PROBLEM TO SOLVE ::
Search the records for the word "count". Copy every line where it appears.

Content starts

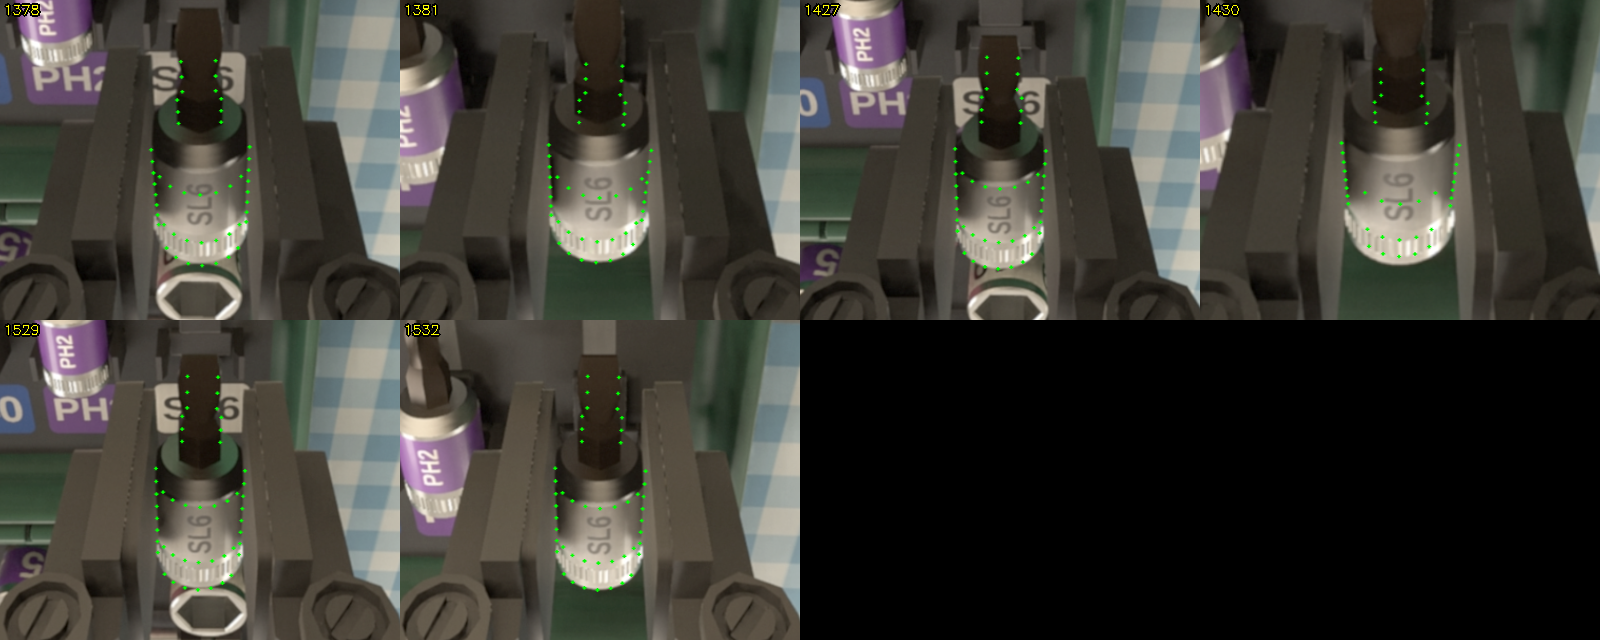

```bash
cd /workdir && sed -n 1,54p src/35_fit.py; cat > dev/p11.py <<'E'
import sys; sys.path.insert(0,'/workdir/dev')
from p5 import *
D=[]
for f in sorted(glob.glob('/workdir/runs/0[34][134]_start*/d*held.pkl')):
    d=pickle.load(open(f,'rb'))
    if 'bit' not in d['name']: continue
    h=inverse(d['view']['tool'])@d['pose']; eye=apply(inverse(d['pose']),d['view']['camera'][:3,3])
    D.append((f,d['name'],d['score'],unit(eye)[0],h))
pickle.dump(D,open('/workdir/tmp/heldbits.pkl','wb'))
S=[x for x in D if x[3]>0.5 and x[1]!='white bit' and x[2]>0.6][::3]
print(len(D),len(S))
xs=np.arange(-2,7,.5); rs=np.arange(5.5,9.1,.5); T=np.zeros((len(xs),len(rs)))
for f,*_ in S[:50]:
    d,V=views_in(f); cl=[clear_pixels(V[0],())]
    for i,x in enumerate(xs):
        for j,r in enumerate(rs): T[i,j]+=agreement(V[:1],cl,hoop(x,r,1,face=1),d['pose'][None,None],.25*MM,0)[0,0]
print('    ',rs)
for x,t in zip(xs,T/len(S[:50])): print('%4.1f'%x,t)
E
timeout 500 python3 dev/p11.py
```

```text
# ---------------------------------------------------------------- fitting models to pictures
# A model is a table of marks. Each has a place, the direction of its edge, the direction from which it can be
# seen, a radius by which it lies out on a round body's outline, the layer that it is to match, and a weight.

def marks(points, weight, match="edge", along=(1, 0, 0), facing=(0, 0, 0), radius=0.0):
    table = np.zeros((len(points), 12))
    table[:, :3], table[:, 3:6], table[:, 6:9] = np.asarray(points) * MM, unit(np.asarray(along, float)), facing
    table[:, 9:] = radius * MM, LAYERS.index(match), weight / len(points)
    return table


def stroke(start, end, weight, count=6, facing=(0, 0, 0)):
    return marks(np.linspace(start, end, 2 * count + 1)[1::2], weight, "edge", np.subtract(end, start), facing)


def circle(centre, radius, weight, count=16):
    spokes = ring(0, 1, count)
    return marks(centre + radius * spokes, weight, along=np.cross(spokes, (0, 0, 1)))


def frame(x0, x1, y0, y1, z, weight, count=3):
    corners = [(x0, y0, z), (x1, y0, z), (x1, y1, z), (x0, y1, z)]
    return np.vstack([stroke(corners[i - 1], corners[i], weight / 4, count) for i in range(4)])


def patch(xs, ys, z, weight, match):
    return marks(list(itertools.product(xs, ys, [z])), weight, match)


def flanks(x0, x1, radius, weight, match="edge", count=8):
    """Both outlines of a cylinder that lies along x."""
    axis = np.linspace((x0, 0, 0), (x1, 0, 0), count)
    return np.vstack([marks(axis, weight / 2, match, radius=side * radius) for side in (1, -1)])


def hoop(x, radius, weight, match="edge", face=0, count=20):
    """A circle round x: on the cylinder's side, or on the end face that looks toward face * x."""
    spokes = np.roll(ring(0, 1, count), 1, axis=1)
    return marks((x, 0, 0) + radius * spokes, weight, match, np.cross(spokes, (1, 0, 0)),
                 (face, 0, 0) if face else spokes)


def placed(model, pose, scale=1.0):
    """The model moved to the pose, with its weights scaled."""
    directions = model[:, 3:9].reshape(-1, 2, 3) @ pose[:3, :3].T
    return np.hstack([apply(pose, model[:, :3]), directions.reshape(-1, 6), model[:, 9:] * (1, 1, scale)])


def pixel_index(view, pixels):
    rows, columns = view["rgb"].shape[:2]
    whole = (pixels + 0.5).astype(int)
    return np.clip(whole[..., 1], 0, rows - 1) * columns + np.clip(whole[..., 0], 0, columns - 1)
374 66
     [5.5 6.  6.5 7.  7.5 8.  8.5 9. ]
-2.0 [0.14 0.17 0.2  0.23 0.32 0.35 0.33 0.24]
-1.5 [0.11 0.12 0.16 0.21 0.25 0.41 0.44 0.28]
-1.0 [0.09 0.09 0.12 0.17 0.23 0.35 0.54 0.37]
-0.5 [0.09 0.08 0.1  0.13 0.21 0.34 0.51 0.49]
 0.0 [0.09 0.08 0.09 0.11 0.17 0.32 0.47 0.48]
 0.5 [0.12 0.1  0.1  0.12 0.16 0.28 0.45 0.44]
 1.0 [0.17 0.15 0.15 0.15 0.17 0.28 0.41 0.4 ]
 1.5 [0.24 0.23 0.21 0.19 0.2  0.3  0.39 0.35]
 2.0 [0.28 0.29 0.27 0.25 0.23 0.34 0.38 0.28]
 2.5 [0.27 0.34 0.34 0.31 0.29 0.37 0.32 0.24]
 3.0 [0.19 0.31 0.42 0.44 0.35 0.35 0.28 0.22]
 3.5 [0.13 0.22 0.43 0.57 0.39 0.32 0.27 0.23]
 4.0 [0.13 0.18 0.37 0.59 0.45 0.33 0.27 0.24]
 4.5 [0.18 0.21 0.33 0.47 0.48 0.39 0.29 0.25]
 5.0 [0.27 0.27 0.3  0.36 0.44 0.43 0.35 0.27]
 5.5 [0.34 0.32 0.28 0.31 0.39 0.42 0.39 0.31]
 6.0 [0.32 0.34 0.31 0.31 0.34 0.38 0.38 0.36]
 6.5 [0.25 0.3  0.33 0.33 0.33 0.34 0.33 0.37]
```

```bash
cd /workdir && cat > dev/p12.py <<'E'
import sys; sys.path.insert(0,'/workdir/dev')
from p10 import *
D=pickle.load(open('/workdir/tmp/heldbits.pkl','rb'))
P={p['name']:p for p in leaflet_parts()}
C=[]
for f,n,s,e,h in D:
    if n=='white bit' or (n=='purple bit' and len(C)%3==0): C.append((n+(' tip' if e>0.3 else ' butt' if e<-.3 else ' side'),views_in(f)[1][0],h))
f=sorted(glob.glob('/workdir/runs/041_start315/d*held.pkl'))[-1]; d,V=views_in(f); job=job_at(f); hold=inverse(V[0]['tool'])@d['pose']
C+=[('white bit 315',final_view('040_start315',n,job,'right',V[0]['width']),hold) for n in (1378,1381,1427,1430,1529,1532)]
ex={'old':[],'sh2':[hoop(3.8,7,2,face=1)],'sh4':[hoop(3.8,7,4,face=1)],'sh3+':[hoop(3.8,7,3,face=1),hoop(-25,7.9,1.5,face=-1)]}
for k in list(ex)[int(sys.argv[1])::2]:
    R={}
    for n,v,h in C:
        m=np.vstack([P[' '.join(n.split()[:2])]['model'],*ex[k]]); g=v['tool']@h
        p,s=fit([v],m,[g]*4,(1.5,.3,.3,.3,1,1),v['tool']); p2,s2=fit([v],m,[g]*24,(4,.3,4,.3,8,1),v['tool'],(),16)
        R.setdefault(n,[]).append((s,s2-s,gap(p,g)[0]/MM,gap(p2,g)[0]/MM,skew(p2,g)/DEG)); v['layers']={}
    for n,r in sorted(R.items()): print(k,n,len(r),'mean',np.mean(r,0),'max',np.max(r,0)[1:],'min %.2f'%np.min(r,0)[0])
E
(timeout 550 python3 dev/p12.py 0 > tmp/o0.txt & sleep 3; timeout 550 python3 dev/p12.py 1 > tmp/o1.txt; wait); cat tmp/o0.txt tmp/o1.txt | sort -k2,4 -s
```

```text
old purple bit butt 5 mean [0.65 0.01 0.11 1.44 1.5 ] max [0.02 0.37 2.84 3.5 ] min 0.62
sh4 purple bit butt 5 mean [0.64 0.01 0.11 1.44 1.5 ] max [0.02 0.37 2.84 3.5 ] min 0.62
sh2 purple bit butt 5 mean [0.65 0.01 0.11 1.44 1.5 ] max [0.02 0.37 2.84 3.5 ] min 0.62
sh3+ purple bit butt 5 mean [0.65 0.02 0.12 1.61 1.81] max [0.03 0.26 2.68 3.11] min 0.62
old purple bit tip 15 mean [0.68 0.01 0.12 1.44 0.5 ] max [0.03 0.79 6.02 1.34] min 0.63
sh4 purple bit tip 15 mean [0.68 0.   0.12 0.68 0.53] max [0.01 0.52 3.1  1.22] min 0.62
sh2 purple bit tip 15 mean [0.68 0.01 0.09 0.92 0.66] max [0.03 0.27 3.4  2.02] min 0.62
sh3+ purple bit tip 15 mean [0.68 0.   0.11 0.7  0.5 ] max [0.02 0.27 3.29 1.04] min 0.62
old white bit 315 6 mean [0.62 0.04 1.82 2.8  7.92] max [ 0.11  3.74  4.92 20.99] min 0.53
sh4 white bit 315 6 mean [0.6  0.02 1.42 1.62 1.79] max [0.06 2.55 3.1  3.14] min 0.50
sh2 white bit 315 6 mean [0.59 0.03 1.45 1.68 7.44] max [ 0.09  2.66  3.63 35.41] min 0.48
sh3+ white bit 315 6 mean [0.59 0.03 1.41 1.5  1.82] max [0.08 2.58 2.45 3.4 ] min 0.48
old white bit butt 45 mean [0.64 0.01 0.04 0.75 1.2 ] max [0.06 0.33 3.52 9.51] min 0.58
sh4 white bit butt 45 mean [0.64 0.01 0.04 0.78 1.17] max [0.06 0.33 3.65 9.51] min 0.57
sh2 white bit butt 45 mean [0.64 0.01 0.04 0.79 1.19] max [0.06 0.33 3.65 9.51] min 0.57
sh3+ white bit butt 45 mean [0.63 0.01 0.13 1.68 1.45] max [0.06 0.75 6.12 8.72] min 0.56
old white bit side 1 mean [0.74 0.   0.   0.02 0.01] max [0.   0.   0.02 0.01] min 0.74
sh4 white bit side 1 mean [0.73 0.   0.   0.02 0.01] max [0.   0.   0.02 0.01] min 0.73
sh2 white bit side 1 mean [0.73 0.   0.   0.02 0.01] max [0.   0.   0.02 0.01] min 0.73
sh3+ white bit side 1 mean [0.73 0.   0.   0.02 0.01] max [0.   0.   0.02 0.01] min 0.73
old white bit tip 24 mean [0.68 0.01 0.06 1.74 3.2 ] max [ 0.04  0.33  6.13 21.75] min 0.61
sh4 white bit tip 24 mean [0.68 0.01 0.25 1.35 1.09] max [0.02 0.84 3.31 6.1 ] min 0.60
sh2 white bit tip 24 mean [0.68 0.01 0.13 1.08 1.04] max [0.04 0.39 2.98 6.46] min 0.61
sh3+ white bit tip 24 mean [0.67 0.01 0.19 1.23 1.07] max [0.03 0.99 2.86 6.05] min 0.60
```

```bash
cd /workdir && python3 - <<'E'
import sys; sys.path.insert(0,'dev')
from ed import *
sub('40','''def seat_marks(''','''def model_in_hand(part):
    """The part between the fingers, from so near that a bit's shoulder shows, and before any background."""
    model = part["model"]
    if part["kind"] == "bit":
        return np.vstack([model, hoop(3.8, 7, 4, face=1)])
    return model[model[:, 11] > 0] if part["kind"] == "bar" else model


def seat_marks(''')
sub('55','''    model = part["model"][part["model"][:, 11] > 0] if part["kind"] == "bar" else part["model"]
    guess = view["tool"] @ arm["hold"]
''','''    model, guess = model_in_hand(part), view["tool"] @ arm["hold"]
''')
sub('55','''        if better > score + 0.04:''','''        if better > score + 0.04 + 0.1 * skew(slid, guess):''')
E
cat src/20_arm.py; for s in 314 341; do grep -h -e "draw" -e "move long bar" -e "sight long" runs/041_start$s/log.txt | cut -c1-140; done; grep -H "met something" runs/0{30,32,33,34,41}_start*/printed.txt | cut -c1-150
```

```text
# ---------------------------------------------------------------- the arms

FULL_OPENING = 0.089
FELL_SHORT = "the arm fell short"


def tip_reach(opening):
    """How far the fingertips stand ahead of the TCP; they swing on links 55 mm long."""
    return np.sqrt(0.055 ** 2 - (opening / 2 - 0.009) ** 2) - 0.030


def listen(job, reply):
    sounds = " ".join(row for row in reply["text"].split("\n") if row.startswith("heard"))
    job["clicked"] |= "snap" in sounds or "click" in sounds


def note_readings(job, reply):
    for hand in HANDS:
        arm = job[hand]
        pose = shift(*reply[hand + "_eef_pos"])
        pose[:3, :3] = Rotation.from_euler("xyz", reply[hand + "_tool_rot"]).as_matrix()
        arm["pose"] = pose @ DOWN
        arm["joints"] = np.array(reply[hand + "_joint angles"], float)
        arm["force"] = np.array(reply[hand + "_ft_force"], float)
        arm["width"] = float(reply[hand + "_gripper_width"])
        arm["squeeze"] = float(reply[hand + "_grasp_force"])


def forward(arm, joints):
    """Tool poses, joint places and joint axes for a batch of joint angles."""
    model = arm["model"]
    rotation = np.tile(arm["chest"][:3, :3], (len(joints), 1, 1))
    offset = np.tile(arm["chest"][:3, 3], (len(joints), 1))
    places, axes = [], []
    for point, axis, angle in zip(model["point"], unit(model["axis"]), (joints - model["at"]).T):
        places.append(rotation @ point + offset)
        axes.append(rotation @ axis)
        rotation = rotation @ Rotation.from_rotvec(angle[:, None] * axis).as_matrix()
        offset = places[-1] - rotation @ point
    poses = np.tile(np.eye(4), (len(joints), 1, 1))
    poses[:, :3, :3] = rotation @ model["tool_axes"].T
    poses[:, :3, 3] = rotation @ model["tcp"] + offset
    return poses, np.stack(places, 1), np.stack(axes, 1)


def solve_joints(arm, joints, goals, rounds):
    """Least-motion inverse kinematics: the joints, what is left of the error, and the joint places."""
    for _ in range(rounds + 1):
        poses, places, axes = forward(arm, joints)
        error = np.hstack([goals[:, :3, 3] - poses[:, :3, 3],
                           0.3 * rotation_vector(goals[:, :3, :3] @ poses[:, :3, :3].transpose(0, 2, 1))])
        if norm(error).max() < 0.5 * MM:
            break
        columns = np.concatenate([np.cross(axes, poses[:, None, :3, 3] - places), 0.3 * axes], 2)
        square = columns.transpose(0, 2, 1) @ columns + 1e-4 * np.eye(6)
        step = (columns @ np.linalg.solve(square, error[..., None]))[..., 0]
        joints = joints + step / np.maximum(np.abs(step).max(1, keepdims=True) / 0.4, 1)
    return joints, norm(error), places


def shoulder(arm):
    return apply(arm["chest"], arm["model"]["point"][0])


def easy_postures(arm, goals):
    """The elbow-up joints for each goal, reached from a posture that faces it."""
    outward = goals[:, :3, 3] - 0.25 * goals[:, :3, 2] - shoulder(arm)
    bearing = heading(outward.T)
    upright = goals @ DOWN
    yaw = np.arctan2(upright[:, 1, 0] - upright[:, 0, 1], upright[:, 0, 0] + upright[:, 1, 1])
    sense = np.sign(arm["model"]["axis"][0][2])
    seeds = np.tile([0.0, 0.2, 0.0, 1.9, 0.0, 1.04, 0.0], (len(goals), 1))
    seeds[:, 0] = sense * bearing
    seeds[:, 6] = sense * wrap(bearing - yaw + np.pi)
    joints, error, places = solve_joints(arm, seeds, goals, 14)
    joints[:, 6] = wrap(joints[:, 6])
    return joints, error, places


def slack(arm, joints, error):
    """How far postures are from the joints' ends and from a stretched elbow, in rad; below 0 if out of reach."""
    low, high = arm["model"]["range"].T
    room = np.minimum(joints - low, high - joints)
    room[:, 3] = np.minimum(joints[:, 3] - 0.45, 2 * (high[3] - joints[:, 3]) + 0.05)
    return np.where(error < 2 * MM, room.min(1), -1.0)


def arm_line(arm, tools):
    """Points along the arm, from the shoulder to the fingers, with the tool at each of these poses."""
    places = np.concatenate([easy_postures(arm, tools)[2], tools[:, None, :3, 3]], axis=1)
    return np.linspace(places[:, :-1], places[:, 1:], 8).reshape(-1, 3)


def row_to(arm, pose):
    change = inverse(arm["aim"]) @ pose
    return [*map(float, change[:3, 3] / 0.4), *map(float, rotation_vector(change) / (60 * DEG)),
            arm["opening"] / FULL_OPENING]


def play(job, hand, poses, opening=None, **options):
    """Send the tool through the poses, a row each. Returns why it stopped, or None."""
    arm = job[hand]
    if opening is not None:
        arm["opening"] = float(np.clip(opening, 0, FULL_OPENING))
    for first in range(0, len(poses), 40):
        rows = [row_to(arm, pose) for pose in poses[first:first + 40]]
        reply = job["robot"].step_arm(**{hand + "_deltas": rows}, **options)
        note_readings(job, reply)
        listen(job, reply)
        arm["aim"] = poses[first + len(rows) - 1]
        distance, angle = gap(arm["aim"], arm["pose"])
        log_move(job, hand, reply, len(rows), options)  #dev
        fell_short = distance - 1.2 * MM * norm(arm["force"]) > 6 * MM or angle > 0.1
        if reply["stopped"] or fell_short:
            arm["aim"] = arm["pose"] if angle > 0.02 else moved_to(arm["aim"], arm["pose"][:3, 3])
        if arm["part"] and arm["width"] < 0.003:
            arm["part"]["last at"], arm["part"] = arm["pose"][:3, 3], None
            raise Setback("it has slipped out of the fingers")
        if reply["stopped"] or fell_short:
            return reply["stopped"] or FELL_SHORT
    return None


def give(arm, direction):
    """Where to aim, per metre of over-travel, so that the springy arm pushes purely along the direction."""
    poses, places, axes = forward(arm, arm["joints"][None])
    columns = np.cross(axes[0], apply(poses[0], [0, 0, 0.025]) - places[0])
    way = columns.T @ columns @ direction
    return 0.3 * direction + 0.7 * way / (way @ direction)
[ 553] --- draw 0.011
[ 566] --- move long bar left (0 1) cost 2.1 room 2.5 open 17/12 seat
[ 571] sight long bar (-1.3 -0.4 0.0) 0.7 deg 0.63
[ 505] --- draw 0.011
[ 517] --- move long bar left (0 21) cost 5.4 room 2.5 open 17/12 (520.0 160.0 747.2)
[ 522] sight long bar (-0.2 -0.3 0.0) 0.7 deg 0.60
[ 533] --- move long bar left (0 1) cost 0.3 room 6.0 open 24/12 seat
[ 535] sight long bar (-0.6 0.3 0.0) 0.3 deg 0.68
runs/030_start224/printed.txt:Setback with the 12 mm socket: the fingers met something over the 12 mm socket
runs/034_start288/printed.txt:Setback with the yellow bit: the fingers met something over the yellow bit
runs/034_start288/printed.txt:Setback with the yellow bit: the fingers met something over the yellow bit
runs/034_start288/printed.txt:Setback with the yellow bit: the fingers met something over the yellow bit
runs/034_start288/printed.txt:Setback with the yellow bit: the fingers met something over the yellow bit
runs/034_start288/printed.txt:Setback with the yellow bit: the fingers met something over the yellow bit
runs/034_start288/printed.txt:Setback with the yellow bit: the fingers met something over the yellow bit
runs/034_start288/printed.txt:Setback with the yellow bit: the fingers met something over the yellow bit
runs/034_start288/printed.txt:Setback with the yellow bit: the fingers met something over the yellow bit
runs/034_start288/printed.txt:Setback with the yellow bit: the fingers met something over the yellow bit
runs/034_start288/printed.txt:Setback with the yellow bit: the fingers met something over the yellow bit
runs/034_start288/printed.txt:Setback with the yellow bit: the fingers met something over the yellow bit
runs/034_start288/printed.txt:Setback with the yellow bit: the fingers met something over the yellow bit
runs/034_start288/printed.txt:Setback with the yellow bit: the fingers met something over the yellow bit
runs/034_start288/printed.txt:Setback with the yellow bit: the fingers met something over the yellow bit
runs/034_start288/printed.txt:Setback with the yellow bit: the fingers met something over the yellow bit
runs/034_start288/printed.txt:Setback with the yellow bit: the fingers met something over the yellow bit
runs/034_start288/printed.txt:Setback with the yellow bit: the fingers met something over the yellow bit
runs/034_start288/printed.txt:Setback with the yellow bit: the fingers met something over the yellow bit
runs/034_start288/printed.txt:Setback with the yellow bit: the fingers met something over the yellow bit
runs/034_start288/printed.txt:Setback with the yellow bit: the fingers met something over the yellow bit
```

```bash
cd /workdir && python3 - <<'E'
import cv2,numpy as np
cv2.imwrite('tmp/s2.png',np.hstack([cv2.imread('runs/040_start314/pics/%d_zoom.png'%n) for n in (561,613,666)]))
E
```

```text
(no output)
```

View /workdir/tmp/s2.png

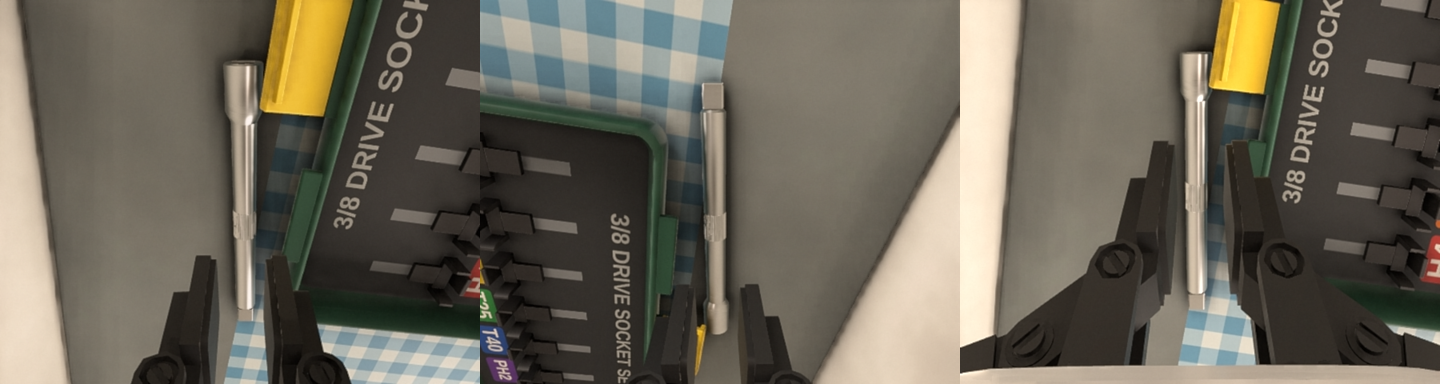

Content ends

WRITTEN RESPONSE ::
def stroke(start, end, weight, count=6, facing=(0, 0, 0)):
    return marks(np.linspace(start, end, 2 * count + 1)[1::2], weight, "edge", np.subtract(end, start), facing)
def circle(centre, radius, weight, count=16):
    spokes = ring(0, 1, count)
def frame(x0, x1, y0, y1, z, weight, count=3):
    return np.vstack([stroke(corners[i - 1], corners[i], weight / 4, count) for i in range(4)])
def flanks(x0, x1, radius, weight, match="edge", count=8):
    axis = np.linspace((x0, 0, 0), (x1, 0, 0), count)
def hoop(x, radius, weight, match="edge", face=0, count=20):
    spokes = np.roll(ring(0, 1, count), 1, axis=1)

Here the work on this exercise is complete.